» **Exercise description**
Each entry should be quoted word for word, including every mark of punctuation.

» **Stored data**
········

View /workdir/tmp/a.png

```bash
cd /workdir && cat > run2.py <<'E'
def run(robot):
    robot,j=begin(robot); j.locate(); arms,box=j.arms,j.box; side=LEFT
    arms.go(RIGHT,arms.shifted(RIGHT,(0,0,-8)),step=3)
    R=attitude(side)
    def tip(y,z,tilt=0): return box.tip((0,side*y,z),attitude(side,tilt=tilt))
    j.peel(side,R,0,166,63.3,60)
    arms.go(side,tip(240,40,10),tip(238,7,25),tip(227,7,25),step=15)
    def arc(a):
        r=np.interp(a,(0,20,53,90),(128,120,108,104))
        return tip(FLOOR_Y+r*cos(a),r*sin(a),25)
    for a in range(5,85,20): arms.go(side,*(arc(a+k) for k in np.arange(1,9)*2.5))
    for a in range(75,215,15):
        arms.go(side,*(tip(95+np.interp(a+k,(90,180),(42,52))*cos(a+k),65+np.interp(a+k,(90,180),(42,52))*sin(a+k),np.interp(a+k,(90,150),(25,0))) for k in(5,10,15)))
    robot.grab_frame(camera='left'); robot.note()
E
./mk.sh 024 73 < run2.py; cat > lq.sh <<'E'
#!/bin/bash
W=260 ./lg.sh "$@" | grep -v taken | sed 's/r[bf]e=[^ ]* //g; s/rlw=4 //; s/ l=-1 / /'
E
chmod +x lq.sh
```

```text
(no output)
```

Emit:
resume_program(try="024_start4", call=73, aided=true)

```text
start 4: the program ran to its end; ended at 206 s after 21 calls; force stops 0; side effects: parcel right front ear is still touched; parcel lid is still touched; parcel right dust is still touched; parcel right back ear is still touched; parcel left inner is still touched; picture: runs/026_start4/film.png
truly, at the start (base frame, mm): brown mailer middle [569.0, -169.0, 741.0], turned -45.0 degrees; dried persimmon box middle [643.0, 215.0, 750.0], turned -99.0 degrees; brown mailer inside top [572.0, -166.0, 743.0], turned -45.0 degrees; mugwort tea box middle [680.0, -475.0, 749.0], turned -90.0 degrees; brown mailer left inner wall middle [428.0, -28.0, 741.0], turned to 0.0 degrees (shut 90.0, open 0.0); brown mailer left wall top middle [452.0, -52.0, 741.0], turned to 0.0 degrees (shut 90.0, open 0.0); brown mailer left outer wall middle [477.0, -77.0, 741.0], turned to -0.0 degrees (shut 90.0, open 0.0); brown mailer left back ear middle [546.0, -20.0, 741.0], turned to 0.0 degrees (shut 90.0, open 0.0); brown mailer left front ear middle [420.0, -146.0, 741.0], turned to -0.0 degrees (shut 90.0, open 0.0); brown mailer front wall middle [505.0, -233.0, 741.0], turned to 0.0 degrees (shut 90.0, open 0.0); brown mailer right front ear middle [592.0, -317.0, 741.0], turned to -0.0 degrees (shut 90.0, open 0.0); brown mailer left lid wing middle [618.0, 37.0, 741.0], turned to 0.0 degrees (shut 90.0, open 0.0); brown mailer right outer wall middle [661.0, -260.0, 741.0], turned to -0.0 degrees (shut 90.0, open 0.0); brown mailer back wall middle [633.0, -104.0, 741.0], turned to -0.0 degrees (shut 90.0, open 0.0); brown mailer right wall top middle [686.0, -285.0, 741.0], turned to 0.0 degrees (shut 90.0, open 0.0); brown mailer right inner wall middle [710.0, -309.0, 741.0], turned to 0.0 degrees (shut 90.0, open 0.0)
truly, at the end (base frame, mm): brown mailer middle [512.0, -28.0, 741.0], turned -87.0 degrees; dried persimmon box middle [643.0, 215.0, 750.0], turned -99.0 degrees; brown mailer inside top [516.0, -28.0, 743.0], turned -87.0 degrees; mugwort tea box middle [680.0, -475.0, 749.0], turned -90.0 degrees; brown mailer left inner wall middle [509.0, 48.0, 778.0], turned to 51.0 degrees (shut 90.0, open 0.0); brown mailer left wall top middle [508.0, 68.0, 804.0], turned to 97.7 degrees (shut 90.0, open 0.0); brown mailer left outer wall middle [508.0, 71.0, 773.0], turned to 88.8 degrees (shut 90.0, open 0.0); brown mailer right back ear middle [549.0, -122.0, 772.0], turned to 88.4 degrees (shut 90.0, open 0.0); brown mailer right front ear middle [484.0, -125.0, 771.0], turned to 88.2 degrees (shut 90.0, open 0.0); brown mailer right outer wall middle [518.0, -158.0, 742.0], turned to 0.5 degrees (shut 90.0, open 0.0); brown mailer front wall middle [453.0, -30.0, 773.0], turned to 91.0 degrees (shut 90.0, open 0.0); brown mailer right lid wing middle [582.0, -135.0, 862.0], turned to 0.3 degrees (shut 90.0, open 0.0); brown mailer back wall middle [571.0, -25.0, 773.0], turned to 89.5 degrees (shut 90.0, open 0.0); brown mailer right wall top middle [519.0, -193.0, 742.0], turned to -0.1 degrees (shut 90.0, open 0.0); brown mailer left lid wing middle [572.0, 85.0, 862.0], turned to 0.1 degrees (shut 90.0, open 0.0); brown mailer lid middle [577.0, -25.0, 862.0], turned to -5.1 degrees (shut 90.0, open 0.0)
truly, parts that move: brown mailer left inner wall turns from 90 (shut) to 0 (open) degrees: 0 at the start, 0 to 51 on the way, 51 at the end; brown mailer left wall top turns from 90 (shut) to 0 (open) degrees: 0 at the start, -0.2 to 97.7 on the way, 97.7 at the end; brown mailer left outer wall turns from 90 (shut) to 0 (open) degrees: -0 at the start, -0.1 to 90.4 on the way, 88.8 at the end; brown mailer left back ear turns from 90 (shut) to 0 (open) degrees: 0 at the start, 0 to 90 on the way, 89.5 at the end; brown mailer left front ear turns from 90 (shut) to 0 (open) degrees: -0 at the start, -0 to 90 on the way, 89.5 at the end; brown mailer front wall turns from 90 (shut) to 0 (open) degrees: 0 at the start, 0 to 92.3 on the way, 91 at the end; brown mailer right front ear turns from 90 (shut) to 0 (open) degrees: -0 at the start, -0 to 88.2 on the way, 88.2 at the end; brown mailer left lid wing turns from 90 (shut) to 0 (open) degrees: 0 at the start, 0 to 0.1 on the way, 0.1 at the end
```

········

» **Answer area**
View /workdir/tmp/a.png

```bash
cd /workdir && cat > run2.py <<'E'
def run(robot):
    robot,j=begin(robot); j.locate(); arms,box=j.arms,j.box; side=LEFT
    arms.go(RIGHT,arms.shifted(RIGHT,(0,0,-8)),step=3)
    R=attitude(side)
    def tip(y,z,tilt=0): return box.tip((0,side*y,z),attitude(side,tilt=tilt))
    j.peel(side,R,0,166,63.3,60)
    arms.go(side,tip(240,40,10),tip(238,7,25),tip(227,7,25),step=15)
    def arc(a):
        r=np.interp(a,(0,20,53,90),(128,120,108,104))
        return tip(FLOOR_Y+r*cos(a),r*sin(a),25)
    for a in range(5,85,20): arms.go(side,*(arc(a+k) for k in np.arange(1,9)*2.5))
    for a in range(75,215,15):
        arms.go(side,*(tip(95+np.interp(a+k,(90,180),(42,52))*cos(a+k),65+np.interp(a+k,(90,180),(42,52))*sin(a+k),np.interp(a+k,(90,150),(25,0))) for k in(5,10,15)))
    robot.grab_frame(camera='left'); robot.note()
E
./mk.sh 024 73 < run2.py; cat > lq.sh <<'E'
#!/bin/bash
W=260 ./lg.sh "$@" | grep -v taken | sed 's/r[bf]e=[^ ]* //g; s/rlw=4 //; s/ l=-1 / /'
E
chmod +x lq.sh
```

```text
(no output)
```

Emit:
resume_program(try="024_start4", call=73, aided=true)

```text
start 4: the program ran to its end; ended at 206 s after 21 calls; force stops 0; side effects: parcel right front ear is still touched; parcel lid is still touched; parcel right dust is still touched; parcel right back ear is still touched; parcel left inner is still touched; picture: runs/026_start4/film.png
truly, at the start (base frame, mm): brown mailer middle [569.0, -169.0, 741.0], turned -45.0 degrees; dried persimmon box middle [643.0, 215.0, 750.0], turned -99.0 degrees; brown mailer inside top [572.0, -166.0, 743.0], turned -45.0 degrees; mugwort tea box middle [680.0, -475.0, 749.0], turned -90.0 degrees; brown mailer left inner wall middle [428.0, -28.0, 741.0], turned to 0.0 degrees (shut 90.0, open 0.0); brown mailer left wall top middle [452.0, -52.0, 741.0], turned to 0.0 degrees (shut 90.0, open 0.0); brown mailer left outer wall middle [477.0, -77.0, 741.0], turned to -0.0 degrees (shut 90.0, open 0.0); brown mailer left back ear middle [546.0, -20.0, 741.0], turned to 0.0 degrees (shut 90.0, open 0.0); brown mailer left front ear middle [420.0, -146.0, 741.0], turned to -0.0 degrees (shut 90.0, open 0.0); brown mailer front wall middle [505.0, -233.0, 741.0], turned to 0.0 degrees (shut 90.0, open 0.0); brown mailer right front ear middle [592.0, -317.0, 741.0], turned to -0.0 degrees (shut 90.0, open 0.0); brown mailer left lid wing middle [618.0, 37.0, 741.0], turned to 0.0 degrees (shut 90.0, open 0.0); brown mailer right outer wall middle [661.0, -260.0, 741.0], turned to -0.0 degrees (shut 90.0, open 0.0); brown mailer back wall middle [633.0, -104.0, 741.0], turned to -0.0 degrees (shut 90.0, open 0.0); brown mailer right wall top middle [686.0, -285.0, 741.0], turned to 0.0 degrees (shut 90.0, open 0.0); brown mailer right inner wall middle [710.0, -309.0, 741.0], turned to 0.0 degrees (shut 90.0, open 0.0)
truly, at the end (base frame, mm): brown mailer middle [512.0, -28.0, 741.0], turned -87.0 degrees; dried persimmon box middle [643.0, 215.0, 750.0], turned -99.0 degrees; brown mailer inside top [516.0, -28.0, 743.0], turned -87.0 degrees; mugwort tea box middle [680.0, -475.0, 749.0], turned -90.0 degrees; brown mailer left inner wall middle [509.0, 48.0, 778.0], turned to 51.0 degrees (shut 90.0, open 0.0); brown mailer left wall top middle [508.0, 68.0, 804.0], turned to 97.7 degrees (shut 90.0, open 0.0); brown mailer left outer wall middle [508.0, 71.0, 773.0], turned to 88.8 degrees (shut 90.0, open 0.0); brown mailer right back ear middle [549.0, -122.0, 772.0], turned to 88.4 degrees (shut 90.0, open 0.0); brown mailer right front ear middle [484.0, -125.0, 771.0], turned to 88.2 degrees (shut 90.0, open 0.0); brown mailer right outer wall middle [518.0, -158.0, 742.0], turned to 0.5 degrees (shut 90.0, open 0.0); brown mailer front wall middle [453.0, -30.0, 773.0], turned to 91.0 degrees (shut 90.0, open 0.0); brown mailer right lid wing middle [582.0, -135.0, 862.0], turned to 0.3 degrees (shut 90.0, open 0.0); brown mailer back wall middle [571.0, -25.0, 773.0], turned to 89.5 degrees (shut 90.0, open 0.0); brown mailer right wall top middle [519.0, -193.0, 742.0], turned to -0.1 degrees (shut 90.0, open 0.0); brown mailer left lid wing middle [572.0, 85.0, 862.0], turned to 0.1 degrees (shut 90.0, open 0.0); brown mailer lid middle [577.0, -25.0, 862.0], turned to -5.1 degrees (shut 90.0, open 0.0)
truly, parts that move: brown mailer left inner wall turns from 90 (shut) to 0 (open) degrees: 0 at the start, 0 to 51 on the way, 51 at the end; brown mailer left wall top turns from 90 (shut) to 0 (open) degrees: 0 at the start, -0.2 to 97.7 on the way, 97.7 at the end; brown mailer left outer wall turns from 90 (shut) to 0 (open) degrees: -0 at the start, -0.1 to 90.4 on the way, 88.8 at the end; brown mailer left back ear turns from 90 (shut) to 0 (open) degrees: 0 at the start, 0 to 90 on the way, 89.5 at the end; brown mailer left front ear turns from 90 (shut) to 0 (open) degrees: -0 at the start, -0 to 90 on the way, 89.5 at the end; brown mailer front wall turns from 90 (shut) to 0 (open) degrees: 0 at the start, 0 to 92.3 on the way, 91 at the end; brown mailer right front ear turns from 90 (shut) to 0 (open) degrees: -0 at the start, -0 to 88.2 on the way, 88.2 at the end; brown mailer left lid wing turns from 90 (shut) to 0 (open) degrees: 0 at the start, 0 to 0.1 on the way, 0.1 at the end
```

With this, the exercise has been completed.